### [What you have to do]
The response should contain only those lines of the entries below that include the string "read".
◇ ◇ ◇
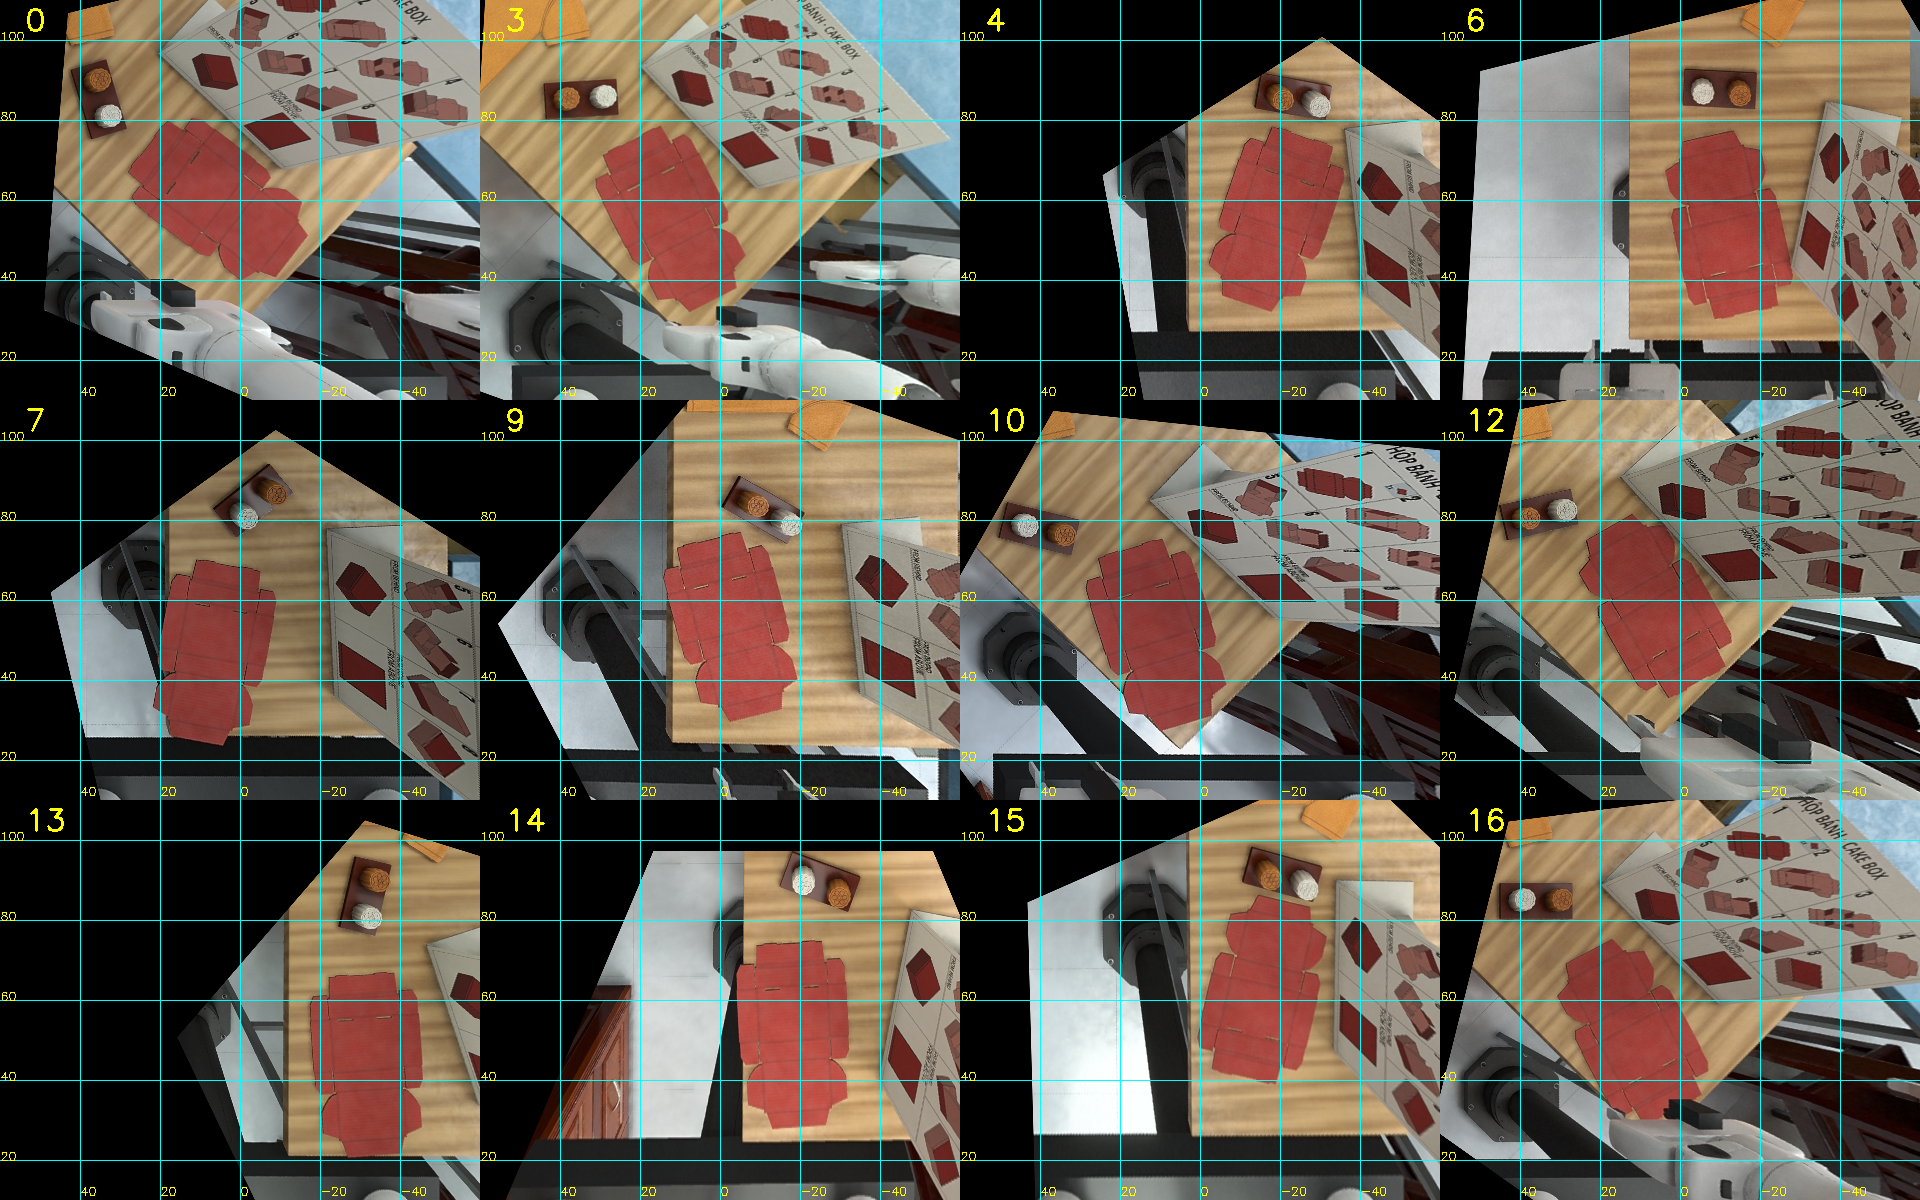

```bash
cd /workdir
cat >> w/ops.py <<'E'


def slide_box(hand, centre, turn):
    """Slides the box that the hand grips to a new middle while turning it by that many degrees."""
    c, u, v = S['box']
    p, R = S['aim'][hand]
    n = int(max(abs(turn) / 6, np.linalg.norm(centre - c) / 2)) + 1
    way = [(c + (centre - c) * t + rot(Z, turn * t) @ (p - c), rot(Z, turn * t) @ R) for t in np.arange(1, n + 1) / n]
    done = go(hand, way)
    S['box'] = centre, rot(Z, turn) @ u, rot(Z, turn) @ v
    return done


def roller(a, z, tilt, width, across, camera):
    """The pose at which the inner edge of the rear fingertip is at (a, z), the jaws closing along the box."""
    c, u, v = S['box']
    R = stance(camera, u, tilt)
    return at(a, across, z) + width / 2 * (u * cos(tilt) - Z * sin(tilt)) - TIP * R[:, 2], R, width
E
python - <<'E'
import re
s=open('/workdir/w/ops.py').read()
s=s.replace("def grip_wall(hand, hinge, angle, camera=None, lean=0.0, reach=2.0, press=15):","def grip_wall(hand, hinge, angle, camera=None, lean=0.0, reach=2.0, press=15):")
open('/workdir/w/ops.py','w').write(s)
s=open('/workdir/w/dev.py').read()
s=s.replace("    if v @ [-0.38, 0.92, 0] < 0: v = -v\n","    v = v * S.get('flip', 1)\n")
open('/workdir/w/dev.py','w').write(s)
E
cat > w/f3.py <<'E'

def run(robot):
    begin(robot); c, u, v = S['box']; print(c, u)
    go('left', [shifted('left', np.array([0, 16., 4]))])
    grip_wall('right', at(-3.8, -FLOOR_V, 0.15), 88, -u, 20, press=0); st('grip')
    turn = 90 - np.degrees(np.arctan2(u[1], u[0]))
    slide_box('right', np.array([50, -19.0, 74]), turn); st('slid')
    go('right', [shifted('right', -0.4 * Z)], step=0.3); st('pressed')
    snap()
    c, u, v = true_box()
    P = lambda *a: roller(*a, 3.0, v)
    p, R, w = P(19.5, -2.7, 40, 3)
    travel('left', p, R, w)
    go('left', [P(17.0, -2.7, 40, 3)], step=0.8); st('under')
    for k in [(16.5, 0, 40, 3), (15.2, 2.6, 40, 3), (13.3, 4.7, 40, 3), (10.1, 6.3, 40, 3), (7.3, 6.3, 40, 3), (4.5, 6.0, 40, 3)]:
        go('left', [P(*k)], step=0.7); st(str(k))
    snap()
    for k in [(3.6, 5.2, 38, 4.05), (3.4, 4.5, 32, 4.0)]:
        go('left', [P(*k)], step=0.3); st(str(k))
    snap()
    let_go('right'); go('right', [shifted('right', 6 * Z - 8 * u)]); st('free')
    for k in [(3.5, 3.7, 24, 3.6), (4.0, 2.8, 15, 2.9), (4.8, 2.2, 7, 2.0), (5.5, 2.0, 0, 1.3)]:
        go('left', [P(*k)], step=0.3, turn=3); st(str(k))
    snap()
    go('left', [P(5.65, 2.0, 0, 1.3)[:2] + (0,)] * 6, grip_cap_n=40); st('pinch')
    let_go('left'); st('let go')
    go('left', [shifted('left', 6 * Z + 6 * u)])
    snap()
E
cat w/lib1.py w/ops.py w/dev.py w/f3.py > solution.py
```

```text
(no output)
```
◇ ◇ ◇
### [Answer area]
s=open('/workdir/w/ops.py').read()
s=open('/workdir/w/dev.py').read()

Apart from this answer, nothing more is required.